Electroencephalographic Microstates as Novel Functional Biomarkers for Adult Attention-Deficit/Hyperactivity Disorder

BACKGROUND: Research on the electroencephalographic (EEG) signatures of attention-deficit hyperactivity disorder (ADHD) has historically concentrated on its frequency spectrum or event-related evoked potentials. In this work, we investigate EEG microstates, an alternative framework defined by the clustering of recurring topographical patterns, as a novel approach for examining large-scale cortical dynamics in ADHD.
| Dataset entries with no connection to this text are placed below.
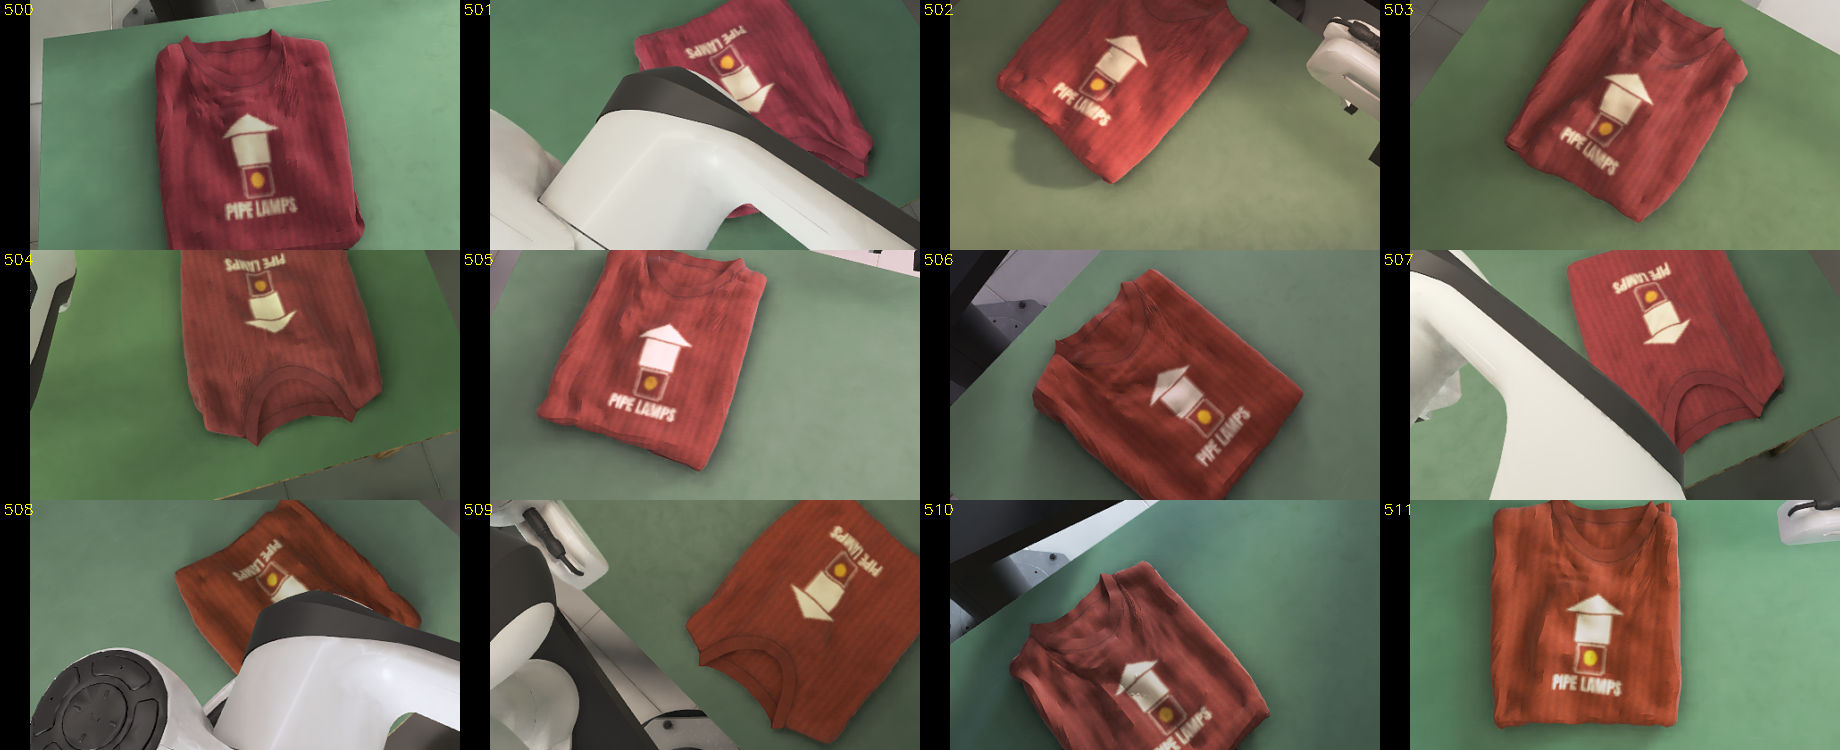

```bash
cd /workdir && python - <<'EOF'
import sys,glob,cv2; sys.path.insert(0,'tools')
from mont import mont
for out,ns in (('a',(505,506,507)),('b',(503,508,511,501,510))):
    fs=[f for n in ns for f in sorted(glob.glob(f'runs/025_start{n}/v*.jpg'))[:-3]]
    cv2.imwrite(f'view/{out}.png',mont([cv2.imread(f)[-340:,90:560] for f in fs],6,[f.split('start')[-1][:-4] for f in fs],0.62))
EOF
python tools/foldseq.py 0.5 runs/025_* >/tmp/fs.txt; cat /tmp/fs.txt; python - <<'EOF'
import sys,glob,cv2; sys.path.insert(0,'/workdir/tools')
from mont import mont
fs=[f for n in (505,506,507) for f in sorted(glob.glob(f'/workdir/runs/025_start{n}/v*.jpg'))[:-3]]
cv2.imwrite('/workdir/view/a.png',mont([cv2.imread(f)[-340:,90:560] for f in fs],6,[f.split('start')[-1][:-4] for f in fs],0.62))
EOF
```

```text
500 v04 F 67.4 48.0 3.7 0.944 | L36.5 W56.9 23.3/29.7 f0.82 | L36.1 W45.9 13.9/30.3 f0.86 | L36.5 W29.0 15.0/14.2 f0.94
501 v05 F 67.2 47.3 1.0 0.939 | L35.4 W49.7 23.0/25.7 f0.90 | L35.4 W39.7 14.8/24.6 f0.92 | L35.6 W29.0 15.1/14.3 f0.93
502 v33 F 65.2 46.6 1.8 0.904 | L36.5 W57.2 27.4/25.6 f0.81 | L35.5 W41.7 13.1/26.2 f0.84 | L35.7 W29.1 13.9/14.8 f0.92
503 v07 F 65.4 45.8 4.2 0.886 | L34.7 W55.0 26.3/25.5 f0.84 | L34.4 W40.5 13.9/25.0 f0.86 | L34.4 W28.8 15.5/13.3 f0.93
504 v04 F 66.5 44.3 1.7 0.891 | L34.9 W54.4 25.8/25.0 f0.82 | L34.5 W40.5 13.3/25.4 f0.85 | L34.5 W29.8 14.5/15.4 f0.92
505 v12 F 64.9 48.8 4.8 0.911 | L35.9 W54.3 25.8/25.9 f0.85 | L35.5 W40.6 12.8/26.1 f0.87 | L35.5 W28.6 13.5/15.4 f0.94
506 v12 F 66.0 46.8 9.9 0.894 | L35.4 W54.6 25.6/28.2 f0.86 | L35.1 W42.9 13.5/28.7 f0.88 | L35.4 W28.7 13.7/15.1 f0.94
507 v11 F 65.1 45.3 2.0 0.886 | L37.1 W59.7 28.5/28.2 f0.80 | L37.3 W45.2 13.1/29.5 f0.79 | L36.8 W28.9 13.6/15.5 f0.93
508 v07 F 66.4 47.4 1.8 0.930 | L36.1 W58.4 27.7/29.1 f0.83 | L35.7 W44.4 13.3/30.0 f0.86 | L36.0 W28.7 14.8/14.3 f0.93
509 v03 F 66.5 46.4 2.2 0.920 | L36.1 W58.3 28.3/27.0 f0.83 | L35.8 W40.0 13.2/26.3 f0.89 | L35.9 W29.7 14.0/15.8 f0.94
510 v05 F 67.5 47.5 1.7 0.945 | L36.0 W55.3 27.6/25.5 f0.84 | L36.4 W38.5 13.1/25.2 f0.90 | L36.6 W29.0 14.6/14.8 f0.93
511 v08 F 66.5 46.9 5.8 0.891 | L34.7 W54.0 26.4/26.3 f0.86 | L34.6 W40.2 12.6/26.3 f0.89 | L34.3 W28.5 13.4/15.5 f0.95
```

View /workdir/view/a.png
METHODS: Using kmeans clustering, we studied the spatio-temporal dynamics of ADHD during rest condition by comparing the microstate (MS) segmentations between adult ADHD patients and neurotypical controls, across 2 independent datasets: the first dataset consisted of 66 ADHD patients and 66 controls, while the second dataset comprised of 22 ADHD patients and 22 controls and was used for out-of-sample validation.

RESULTS: Spatially, ADHD and control subjects displayed equivalent MS topographies (canonical maps), indicating preservation of prototypical EEG generators in ADHD. However, this concordance was accompanied by significant differences in temporal dynamics. At the group level, and across both datasets, ADHD diagnosis was associated with longer mean durations of a fronto-central topography (D), indicating its electrocortical generator(s) could be acting as pronounced "attractors" of global cortical dynamics. Lastly, in the first (larger) dataset, we also found evidence for decreased time coverage and mean duration of microstate A, which inversely correlated with ADHD scores, while microstate D metrics were correlated with sleep disturbance, the latter being known to have strong relation with ADHD.

CONCLUSIONS: Overall, our study underlines the value of EEG microstates as promising functional biomarkers for ADHD, offering an additional lens through which to examine its neurophysiological mechanisms.